Limit your carbs to around workout
In order to stimulate fat loss, you have to get in a caloric deficit. But in order to maintain lean muscle, you have to fuel your training. While carbs aren’t bad, they do contribute to total calories with lower effect on satiety. Limiting your higher glycemic carbs to around your workout keeps you from wasting away muscle and losing fat instead.
As eating glucose spikes your blood sugar and stimulates insulin, avoid eating anything sugary unless you’re going to use that energy. Simple sugars before a workout, however, raise your blood sugar enough to provide glucose for immediate metabolism. Getting a pre-workout meal of carbs and protein 30 mins to an hour before training sustains energy and limits catabolism of muscle.

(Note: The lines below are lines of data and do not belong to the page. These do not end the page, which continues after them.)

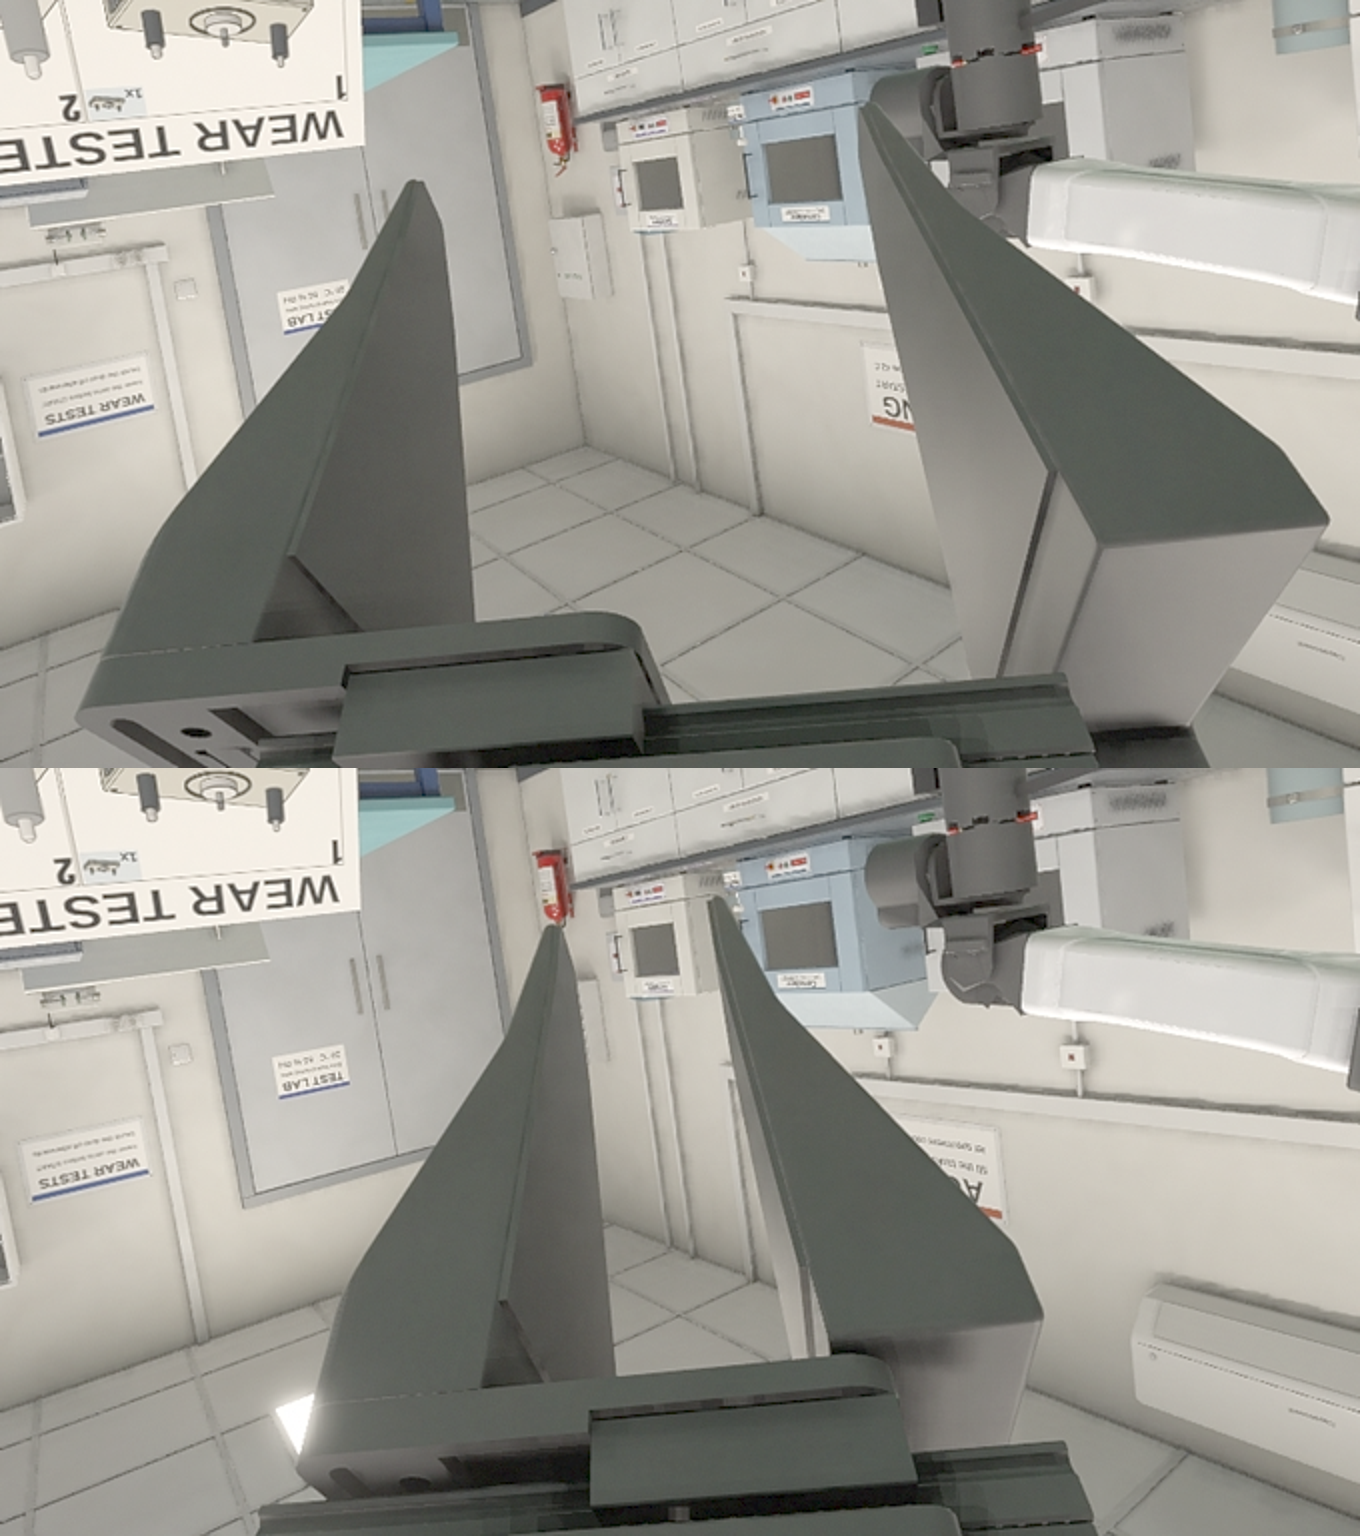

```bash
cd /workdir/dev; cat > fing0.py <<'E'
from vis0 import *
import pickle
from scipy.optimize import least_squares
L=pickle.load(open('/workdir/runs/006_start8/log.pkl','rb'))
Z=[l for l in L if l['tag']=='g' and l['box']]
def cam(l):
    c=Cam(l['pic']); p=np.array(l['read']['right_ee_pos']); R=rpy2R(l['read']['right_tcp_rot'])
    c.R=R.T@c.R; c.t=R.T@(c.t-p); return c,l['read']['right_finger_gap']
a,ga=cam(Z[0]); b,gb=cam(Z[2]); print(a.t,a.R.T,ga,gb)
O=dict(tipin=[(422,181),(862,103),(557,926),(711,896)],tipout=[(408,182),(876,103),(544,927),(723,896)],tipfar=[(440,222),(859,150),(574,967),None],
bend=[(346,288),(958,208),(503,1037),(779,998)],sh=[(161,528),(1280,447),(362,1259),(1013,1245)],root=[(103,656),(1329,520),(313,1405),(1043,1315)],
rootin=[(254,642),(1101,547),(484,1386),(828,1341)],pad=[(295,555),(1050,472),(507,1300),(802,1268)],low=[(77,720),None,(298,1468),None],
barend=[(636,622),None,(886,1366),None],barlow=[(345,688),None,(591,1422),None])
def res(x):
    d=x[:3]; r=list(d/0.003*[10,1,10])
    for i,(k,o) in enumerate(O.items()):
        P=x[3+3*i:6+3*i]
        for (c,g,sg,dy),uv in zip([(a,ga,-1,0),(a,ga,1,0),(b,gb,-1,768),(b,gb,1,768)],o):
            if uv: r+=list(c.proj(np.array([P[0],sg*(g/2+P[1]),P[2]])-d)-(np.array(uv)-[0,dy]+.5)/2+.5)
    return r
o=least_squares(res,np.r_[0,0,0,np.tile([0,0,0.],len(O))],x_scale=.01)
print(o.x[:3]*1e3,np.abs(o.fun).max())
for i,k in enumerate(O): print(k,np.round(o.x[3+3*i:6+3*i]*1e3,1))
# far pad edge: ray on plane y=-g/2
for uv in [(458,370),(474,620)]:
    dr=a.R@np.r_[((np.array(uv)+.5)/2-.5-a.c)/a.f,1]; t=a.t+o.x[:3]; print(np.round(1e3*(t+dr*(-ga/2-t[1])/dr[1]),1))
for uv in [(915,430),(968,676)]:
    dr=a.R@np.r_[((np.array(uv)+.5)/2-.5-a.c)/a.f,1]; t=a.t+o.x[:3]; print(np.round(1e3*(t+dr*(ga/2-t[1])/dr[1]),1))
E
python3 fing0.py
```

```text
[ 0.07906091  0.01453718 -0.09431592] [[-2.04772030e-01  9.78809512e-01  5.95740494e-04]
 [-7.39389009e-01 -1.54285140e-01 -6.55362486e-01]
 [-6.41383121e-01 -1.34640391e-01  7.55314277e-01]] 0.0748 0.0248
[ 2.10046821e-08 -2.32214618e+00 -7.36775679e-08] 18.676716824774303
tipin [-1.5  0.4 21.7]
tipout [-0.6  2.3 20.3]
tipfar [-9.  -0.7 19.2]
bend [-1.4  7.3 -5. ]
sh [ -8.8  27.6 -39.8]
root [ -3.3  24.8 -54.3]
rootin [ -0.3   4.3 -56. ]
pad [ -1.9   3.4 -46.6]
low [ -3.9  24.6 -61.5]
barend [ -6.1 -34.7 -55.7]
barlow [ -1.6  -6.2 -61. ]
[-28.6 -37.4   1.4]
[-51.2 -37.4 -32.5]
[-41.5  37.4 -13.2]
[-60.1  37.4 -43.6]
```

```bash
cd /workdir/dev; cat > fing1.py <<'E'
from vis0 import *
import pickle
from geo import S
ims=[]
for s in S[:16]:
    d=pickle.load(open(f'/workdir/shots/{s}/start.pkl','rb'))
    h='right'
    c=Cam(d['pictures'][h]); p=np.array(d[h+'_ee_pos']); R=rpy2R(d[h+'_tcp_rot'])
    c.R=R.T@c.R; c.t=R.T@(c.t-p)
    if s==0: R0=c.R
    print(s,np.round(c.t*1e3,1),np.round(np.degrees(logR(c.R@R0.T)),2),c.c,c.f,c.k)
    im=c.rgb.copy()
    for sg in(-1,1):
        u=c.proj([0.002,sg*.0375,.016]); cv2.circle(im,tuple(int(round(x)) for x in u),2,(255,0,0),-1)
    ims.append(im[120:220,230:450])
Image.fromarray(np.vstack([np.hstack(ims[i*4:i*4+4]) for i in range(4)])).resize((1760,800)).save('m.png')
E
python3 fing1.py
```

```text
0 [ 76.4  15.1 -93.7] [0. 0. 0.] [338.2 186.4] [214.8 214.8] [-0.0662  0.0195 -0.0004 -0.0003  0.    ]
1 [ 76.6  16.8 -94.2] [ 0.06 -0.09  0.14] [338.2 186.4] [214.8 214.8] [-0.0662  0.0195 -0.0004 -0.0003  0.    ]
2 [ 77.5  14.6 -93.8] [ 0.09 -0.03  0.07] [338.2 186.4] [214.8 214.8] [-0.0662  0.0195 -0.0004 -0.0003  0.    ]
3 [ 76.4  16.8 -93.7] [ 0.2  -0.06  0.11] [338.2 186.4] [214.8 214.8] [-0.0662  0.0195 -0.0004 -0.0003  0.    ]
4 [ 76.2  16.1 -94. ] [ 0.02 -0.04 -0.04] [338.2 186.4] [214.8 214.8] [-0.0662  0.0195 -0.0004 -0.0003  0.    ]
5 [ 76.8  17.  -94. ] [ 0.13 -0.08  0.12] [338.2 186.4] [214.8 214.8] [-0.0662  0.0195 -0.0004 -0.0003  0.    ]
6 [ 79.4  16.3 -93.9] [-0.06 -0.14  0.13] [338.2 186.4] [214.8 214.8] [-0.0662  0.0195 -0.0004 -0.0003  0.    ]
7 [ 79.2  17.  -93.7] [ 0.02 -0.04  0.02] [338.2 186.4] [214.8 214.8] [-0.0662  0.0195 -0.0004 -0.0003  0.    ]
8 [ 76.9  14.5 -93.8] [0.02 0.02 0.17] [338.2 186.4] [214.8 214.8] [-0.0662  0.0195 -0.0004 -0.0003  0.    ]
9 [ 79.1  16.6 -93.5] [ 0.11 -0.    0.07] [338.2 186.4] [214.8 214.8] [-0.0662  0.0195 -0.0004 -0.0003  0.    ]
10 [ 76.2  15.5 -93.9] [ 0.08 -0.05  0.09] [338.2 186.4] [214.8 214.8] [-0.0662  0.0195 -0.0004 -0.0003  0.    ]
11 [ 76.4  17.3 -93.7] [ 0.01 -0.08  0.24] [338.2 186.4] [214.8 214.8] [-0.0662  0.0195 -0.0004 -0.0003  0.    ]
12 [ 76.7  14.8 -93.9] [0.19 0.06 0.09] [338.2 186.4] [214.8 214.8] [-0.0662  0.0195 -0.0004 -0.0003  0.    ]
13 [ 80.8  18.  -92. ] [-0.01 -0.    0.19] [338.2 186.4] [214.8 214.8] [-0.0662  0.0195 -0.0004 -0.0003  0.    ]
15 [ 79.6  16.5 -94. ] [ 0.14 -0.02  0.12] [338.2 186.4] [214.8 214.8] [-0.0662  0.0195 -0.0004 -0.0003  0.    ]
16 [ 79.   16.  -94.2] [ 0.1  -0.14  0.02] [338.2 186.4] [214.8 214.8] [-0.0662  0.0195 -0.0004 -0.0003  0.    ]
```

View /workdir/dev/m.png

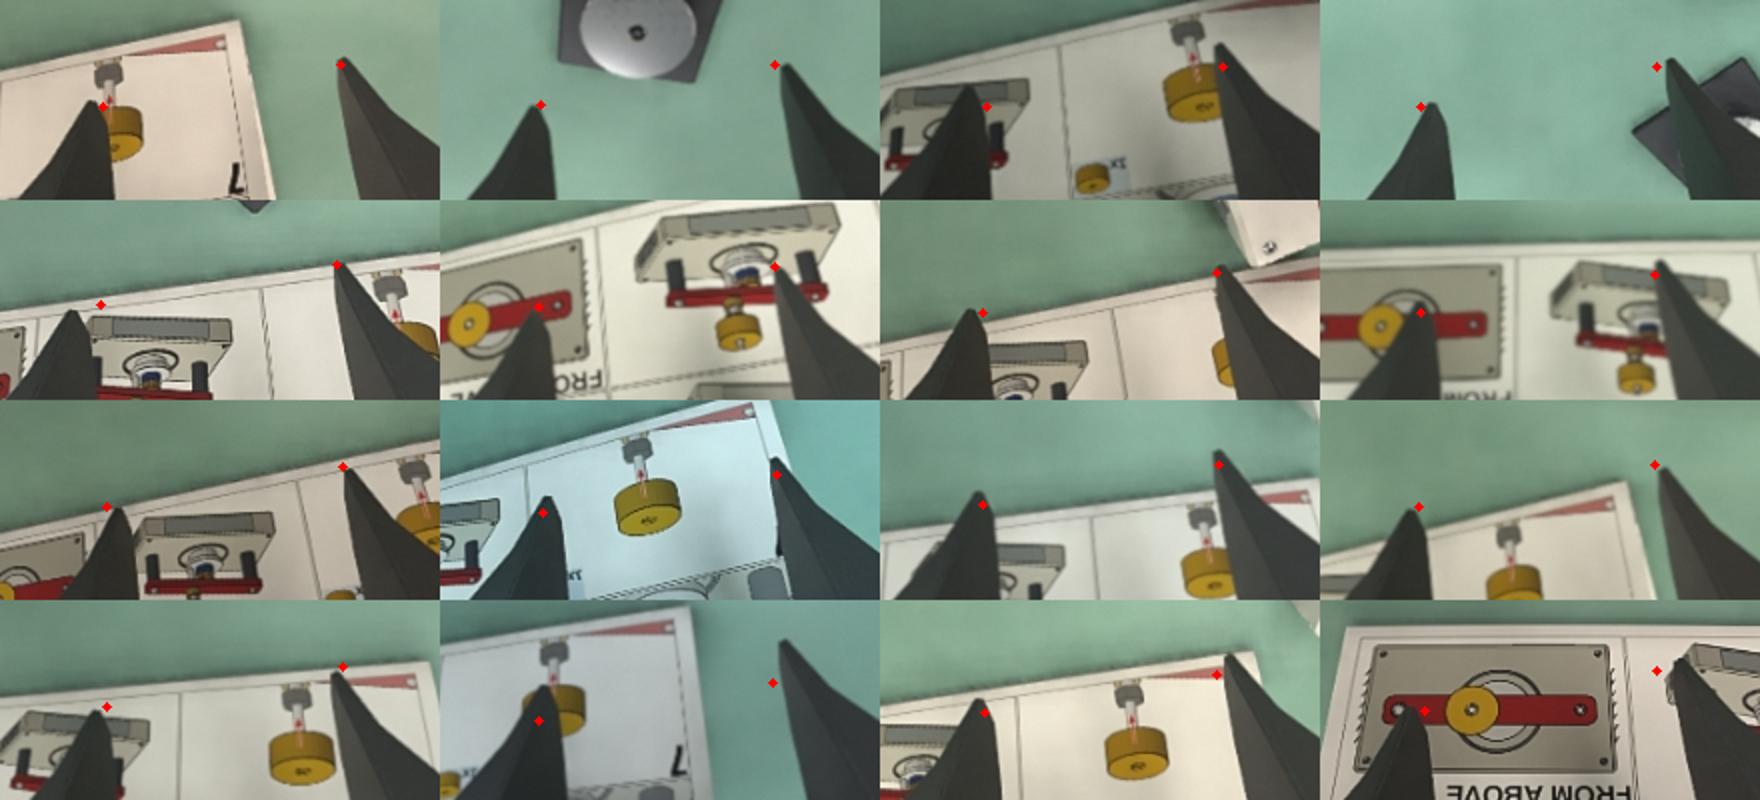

After your workout – eat big. Getting in calories starts the anabolic processes to build muscle, as your hormones are primed to uptake that fuel for replenishing tissue. On high intensity days where you hit dark places, the more carbs the better. But if it’s just a normal lift with lots of rest, hold back on loading up your plate with doughnuts. Still get in a 3:1 protein to carb ratio for recovery purposes, but remember you want to stay lean.
Take a T-booster
Outside of reigning in your diet, managing testosterone levels is critical. Testosterone prompts muscle protein synthesis – literally creating the building blocks of skeletal muscle. To highlight its importance, this is what the experts in Sports Medicine have to say about it:
“Testosterone is one of the most potent naturally secreted androgenic-anabolic hormones, and its biological effects include promotion of muscle growth. In muscle, testosterone stimulates protein synthesis (anabolic effect) and inhibits protein degradation (anti-catabolic effect); combined, these effects account for the promotion of muscle hypertrophy by testosterone.”
When you’re in high training phases, your body is constantly releasing cortisol in response to the immediate stress. Cortisol is a catabolic hormone, degrading existing tissue to provide energy. Elevated cortisol levels additionally lead to lower testosterone levels, as they’re on opposite sides of the metabolic spectrum. Simply put, you can’t build muscle with high cortisol and low testosterone.
An easy solution is to eat huge and rest. But what if you’re training hard under caloric restriction? How do you stop your body from cannibalizing your results?
Welcome to T-boosters, calorie-free supplements that shift you back to anabolic building. T-boosters stimulate hormones such as LH and FSH to signal release of testosterone. By doing so, they resist stress-induced breakdown. Great T-boosters go so far as to protect existing testosterone AND target cortisol at its origin. Keeping testosterone active for longer triggers maximal muscle development without the risk of adding fat.
Putting on lean muscle mass is difficult, but not impossible. It takes careful attention to your training, diet, and supplementation. You’ve got to go hard in the gym and feed the beast when called upon, but be strict about cheating on your diet. Take supplements like a T-booster to top off your training with extra gains.
And above all – trust the process. You’re not going to balloon over night. Building lean muscle mass takes time. As soon as you jump to the next shiny thing, your gains drop. So stick to the plan and see where it goes.